MICHAEL MOYNIHAN: Stockholm Syndrome: Spotify threatened to abandon Sweden if the government didn’t address over-regulation and sky-high taxes.

Not much had changed since 1969, when Susan Sontag observed that a “strong conviction of their country’s moral superiority” made Swedes “extremely sensitive to, and defensive about, any criticism published about their country abroad.” My political heterodoxy made the already difficult task of befriending Swedes something approaching an impossibility. By 2007, I had convinced my partner that her expatriation would engender less controversy than my own. In a decision that neither of us has since regretted, we fled to the United States.

So it was with interest that I picked up Finnish journalist Anu Partanen’s book “The Nordic Theory of Everything: In Search of a Better Life,” her account of a quiescent existence in the Nordic welfare state upended by love: While I moved from New York to Sweden, Ms. Partanen had made the opposite journey, lured from Helsinki to New York by a charming American academic.
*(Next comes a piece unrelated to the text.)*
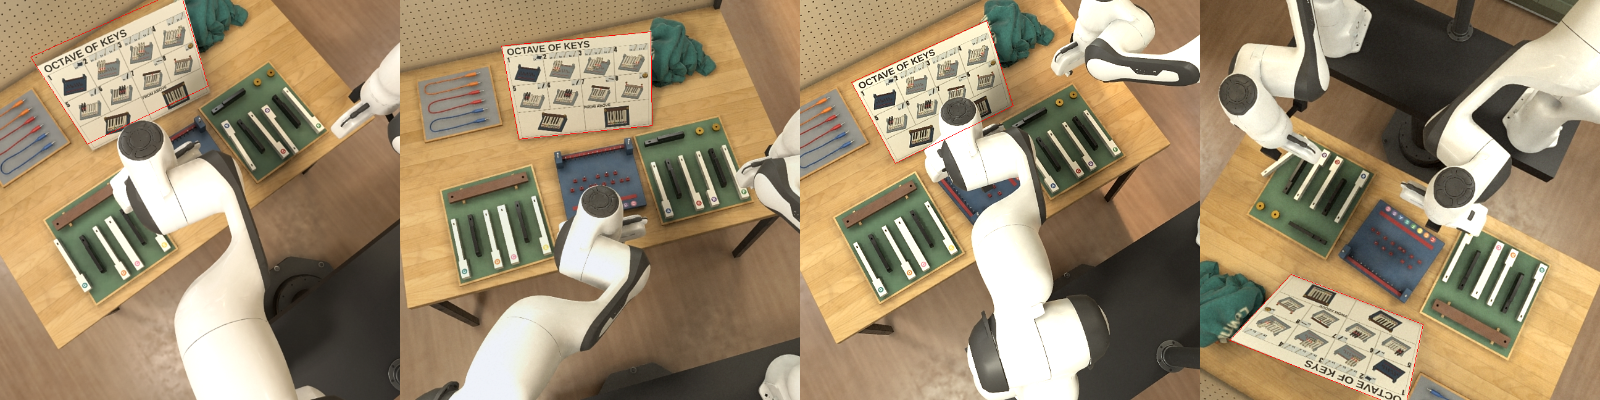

In 300 pages, Ms. Partanen offers an expanded version of what my Swedish antagonists could summarize before the herring and schnapps were served: America is a pretty horrible place and would be less horrible if it were more like Finland. Or Sweden. Or Norway. Employing anecdote and meticulously cherry-picked data, Ms. Partanen argues that on virtually every metric the U.S.—a massive, sloppy collection of religions, ethnicities and distinct regional cultures—is bested by tiny, homogenous Finland. Unlike the ersatz liberty she found in America, her native country had achieved “real freedom, real independence, and real opportunity.”

It’s funny, they say that nationalism is evil, but they actually mean other people’s nationalism. And if an American moved to Sweden or Finland and wrote a book about how smug, insular, and close-minded people there are, that would be Ugly Americanism.